Sunday, July 13, 2008

It's good to talk

http://www.thetablet.co.uk/articles/11703/

[The Tablet] 13 Jul 2008--The average family gathering relies on certain truths being left unspoken, carefully skirted around. As the bishops and their spouses travel to Canterbury for this decade's Lambeth Conference, which begins on Wednesday, they resemble members of a large family congregating for a wedding. All are uneasily aware that at the last such event something went wrong: things were said that should not have been said, and a row ignited that has resulted in one branch of the family staying away. Should they try to return to the old friendly atmosphere, or has a new spirit of brutal honesty made that impossible?

Until recently, few British Anglicans gave much thought to the Lambeth Conference, which (in theory) brings all Anglican bishops together once a decade. It was a reminder that Anglicanism was thriving in the colonies and former colonies. It was an insight into the exotic issues that faced native evangelists in sunnier climes. It was a way of discovering what help they needed in spreading Canterbury's light through the globe.

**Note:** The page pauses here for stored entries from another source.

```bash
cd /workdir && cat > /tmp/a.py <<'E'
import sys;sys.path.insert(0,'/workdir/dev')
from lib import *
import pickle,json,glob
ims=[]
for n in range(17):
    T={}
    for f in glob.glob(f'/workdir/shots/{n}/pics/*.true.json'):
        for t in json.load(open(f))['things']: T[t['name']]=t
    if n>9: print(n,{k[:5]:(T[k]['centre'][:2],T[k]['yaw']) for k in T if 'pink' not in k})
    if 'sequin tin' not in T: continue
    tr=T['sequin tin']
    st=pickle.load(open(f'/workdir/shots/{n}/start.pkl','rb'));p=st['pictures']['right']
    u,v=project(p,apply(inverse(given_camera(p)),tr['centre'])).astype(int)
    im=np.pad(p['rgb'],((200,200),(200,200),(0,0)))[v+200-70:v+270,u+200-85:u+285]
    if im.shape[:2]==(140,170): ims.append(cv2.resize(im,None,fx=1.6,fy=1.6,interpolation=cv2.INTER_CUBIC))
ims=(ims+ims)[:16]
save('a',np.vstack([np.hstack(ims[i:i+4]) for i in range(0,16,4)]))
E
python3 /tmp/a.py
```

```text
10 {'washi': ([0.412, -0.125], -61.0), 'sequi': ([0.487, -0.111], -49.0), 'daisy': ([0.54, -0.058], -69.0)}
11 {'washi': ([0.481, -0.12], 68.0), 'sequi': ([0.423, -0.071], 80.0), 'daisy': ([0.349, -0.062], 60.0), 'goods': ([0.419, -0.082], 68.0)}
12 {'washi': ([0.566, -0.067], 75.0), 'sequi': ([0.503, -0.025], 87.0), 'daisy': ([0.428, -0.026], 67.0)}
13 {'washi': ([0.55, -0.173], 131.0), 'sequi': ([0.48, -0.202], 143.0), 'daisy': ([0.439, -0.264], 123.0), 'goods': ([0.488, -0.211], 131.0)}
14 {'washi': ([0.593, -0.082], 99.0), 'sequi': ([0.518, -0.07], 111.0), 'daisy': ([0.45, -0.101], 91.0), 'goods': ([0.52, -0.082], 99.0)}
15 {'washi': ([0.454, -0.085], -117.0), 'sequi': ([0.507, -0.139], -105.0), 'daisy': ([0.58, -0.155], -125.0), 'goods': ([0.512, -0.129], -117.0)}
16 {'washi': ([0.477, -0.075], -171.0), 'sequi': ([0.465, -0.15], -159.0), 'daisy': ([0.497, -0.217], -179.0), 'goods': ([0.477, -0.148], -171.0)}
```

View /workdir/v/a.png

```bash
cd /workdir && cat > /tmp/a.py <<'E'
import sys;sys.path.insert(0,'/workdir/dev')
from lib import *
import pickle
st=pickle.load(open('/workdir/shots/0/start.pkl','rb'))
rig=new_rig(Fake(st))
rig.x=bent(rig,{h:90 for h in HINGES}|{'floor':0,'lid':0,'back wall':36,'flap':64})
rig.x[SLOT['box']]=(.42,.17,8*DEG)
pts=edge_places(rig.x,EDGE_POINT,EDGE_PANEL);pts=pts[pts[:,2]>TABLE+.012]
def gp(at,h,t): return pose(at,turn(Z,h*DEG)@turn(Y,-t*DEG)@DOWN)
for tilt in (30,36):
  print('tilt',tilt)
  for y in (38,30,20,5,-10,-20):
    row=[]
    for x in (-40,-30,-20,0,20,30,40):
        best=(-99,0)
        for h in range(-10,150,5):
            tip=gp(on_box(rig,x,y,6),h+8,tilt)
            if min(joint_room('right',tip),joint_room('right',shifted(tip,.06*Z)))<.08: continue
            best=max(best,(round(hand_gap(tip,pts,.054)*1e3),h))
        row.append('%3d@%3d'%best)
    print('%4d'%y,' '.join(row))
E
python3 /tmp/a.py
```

For those unfamiliar with the Tablet it is the publication of the English Roman Catholic Church's liberal establishment. Its liberal sympathies are evident from the tone of this article, for example, referring the the 1998 Lambeth resolution on human sexuality, the article states, "It was supposed to be a classic piece of Anglican fudge. But it was hijacked by a lobby of bishops from the developing world, which had formed in the mid-1990s, resolving to contest Anglicanism's drift to the condoning of homosexuality. This lobby influenced the final framing of Resolution 1:10, making it an assertion of orthodoxy."